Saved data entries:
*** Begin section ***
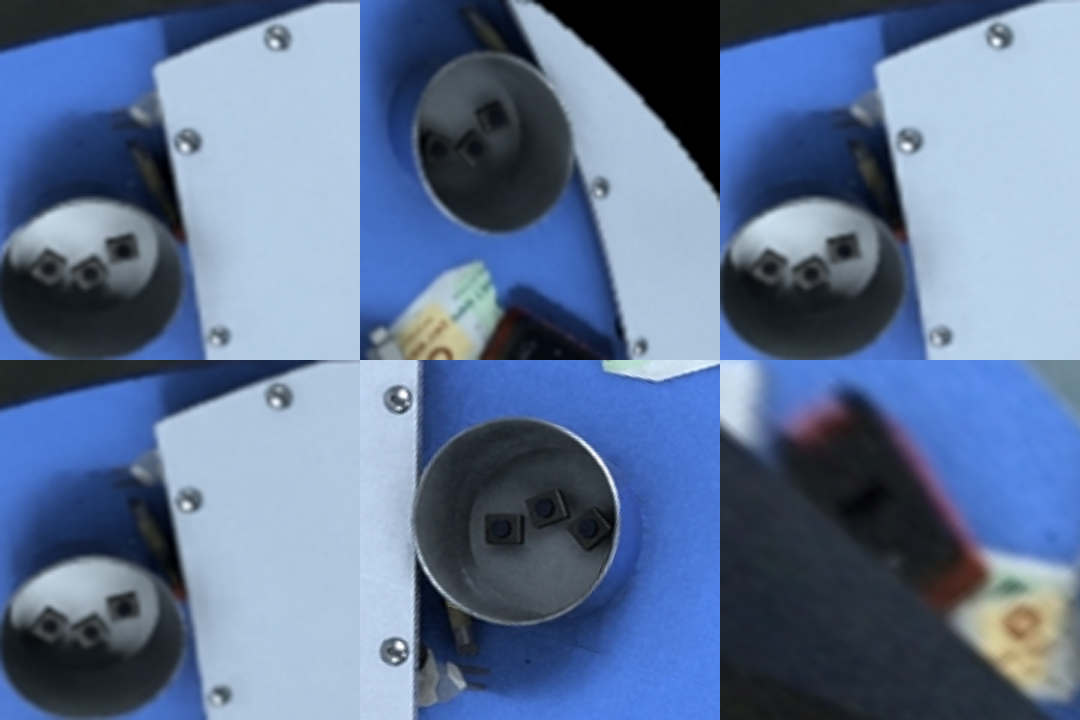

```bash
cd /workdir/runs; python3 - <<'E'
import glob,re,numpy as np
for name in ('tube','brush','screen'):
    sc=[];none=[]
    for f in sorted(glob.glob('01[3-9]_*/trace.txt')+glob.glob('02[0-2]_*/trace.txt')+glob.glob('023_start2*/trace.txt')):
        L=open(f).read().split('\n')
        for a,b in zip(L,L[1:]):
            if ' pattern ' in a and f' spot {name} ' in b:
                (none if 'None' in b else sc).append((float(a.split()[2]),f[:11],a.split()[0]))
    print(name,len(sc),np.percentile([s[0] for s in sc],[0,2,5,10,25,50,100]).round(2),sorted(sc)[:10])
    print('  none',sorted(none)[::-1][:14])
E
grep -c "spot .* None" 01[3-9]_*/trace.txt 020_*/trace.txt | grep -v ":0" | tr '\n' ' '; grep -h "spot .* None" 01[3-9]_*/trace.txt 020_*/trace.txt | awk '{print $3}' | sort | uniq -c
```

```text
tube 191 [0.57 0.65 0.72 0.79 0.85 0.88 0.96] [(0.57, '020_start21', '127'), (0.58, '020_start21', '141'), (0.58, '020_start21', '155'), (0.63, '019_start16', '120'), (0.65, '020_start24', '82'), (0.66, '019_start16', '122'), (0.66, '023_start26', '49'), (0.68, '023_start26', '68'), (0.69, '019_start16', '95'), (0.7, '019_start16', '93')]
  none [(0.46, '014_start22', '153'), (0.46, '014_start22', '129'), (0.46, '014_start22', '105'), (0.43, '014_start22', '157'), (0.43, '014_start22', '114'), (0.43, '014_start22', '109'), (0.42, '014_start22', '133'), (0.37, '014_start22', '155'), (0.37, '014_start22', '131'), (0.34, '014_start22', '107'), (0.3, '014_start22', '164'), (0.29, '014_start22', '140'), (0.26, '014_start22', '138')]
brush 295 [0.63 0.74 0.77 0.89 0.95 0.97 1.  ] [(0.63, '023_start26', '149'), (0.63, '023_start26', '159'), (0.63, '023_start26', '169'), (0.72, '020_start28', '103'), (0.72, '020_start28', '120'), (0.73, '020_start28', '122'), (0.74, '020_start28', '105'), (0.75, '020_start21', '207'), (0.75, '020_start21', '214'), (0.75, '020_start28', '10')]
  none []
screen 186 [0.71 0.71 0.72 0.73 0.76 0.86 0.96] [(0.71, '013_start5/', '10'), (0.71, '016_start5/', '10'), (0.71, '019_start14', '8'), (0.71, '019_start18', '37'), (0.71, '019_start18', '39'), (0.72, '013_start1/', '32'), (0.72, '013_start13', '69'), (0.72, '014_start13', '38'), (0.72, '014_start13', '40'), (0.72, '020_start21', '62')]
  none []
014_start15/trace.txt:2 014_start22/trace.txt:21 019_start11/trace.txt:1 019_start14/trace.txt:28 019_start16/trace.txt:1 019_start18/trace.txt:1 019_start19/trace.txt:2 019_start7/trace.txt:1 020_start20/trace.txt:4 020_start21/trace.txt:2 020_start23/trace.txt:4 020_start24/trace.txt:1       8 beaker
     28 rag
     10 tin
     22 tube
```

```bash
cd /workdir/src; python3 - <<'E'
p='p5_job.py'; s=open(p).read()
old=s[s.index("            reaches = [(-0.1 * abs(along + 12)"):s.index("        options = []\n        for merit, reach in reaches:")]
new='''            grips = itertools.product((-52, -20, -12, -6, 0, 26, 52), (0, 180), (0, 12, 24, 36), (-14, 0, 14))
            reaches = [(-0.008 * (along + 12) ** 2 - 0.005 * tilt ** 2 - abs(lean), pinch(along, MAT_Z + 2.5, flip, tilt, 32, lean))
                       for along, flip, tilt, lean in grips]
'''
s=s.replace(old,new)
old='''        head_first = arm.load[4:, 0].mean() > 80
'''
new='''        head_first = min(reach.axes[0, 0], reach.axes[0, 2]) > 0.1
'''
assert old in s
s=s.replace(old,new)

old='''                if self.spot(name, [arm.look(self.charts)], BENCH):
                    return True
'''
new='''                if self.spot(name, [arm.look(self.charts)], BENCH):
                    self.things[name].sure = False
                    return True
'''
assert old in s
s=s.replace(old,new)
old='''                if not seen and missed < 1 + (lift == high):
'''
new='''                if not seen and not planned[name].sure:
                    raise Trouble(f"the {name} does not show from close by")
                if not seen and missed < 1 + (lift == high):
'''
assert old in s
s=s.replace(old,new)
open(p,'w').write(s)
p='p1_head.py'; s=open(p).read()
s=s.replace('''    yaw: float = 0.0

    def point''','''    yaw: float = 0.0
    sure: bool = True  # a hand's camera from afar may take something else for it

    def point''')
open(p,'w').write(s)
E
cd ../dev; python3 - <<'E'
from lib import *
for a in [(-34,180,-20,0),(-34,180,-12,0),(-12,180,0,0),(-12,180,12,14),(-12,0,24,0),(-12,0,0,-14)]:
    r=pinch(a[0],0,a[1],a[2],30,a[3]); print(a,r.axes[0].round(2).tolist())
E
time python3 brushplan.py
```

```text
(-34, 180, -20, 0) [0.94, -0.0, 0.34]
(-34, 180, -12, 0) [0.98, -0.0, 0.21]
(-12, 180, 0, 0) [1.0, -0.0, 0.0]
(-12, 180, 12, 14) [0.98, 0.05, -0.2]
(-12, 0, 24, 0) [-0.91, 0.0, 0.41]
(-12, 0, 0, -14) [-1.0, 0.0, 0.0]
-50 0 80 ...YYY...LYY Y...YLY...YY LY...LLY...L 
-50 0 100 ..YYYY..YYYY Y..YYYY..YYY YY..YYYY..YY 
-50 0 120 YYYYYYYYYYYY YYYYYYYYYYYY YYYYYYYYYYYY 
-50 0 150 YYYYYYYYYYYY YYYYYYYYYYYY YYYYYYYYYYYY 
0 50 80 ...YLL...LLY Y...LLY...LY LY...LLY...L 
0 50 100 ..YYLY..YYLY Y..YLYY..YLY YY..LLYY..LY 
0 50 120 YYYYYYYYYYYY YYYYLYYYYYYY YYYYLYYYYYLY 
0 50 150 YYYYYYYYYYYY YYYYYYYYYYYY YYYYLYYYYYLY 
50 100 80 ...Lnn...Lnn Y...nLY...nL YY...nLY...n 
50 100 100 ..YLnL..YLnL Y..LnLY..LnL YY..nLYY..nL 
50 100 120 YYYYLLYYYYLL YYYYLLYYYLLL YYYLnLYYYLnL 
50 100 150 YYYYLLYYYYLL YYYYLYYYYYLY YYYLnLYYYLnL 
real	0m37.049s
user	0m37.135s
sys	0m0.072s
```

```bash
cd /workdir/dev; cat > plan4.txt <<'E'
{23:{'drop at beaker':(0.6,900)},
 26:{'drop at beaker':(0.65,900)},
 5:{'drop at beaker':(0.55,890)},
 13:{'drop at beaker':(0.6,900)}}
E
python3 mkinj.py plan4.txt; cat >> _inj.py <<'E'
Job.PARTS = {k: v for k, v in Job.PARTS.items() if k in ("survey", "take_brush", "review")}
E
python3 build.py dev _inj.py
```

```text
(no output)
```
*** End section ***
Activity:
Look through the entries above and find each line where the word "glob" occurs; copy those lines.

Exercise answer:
import glob,re,numpy as np
    for f in sorted(glob.glob('01[3-9]_*/trace.txt')+glob.glob('02[0-2]_*/trace.txt')+glob.glob('023_start2*/trace.txt')):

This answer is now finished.